彼が光を強めれば強めるほど、反射して返ってくる熱線も強力になるという、完璧な自滅システム。
『自分で自分を焼いてるww』
『照明器具として酷使された挙句、ショートして焦げた電球』
『目立ちたがり屋の末路が「光の収束によるセルフ火葬」なの芸術点高すぎる』
『レイの配信画面、完全にホワイトアウト(白飛び)してて何も見えねえw』
『お前ら、助け――アギィィィィィィィッ!!!』
ピカァァァァァァァンッ!!!!
最後は、カメラのフラッシュを直視したような強烈な閃光が弾け、レイの断末魔は光の中に消えた。
彼が完全に蒸発したことで光源が失われ、庭園は再び静かな暗闇へと戻った。
だが、暗闇の中にあっても、光合成を限界まで終えたクリスタルの蓮たちは、満足そうに淡い魔力の光を帯びていた。
「ふぅ……。レイ様、完璧な『植物への光照射』、誠にありがとうございました」
私は画面越しに、深く深くお辞儀をした。
もちろん、彼が蒸発した跡に残された大量のレアアイテムや剣は、床下に仕込まれた『自動搬送コンベア』へと吸い込まれ、カラカラと私の口座へ変換されていく。

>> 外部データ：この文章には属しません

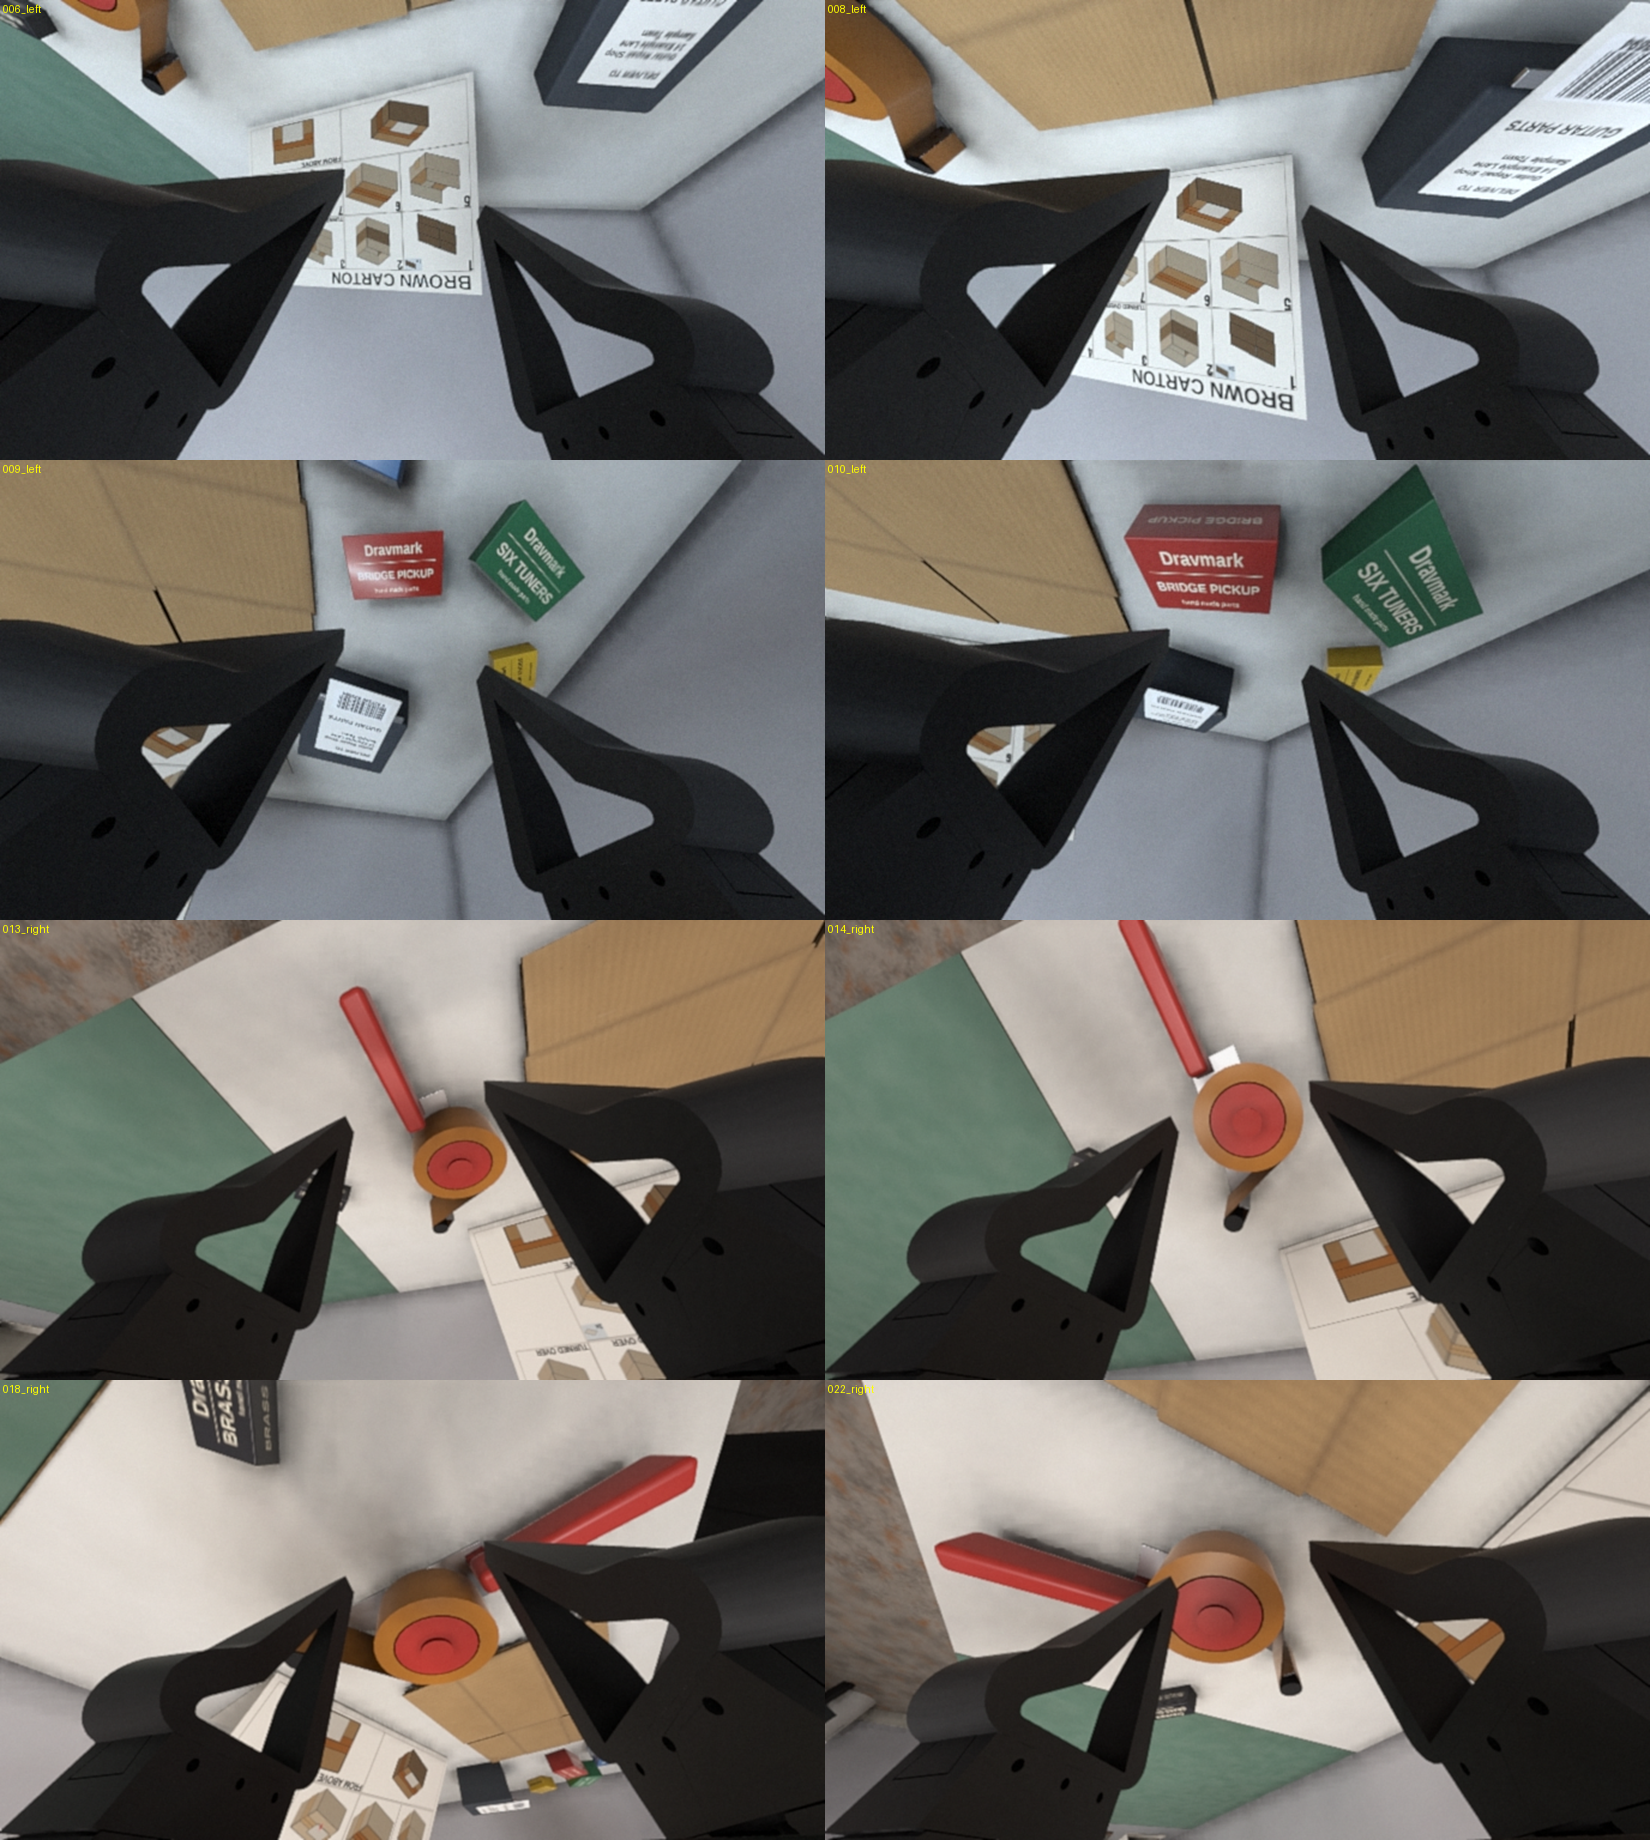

「おかげさまで、当ダンジョンの植物たちは無事に光合成を終え、素晴らしい魔力果実を実らせてくれることでしょう。いやはや、一流の目立ちたがり屋は、照明設備としても超一流ですね」
チャリン、チャリン、チャリン!!!
莫大なDPと、光合成を終えた美しい植物たち。
私はプルプルと心地よい弾力を味わいながら、宣言した。
「さて、皆様。照明問題も無事に解決し、資金も潤沢です。……次は、第12区画の『BGM(音響設備)』にでも着手しましょうか。引き続き、当ダンジョンのエコな運営をよろしくお願いいたしますね」
今日もまた、エセルガルドの平和と、私の完璧なテラリウムは保たれたのである。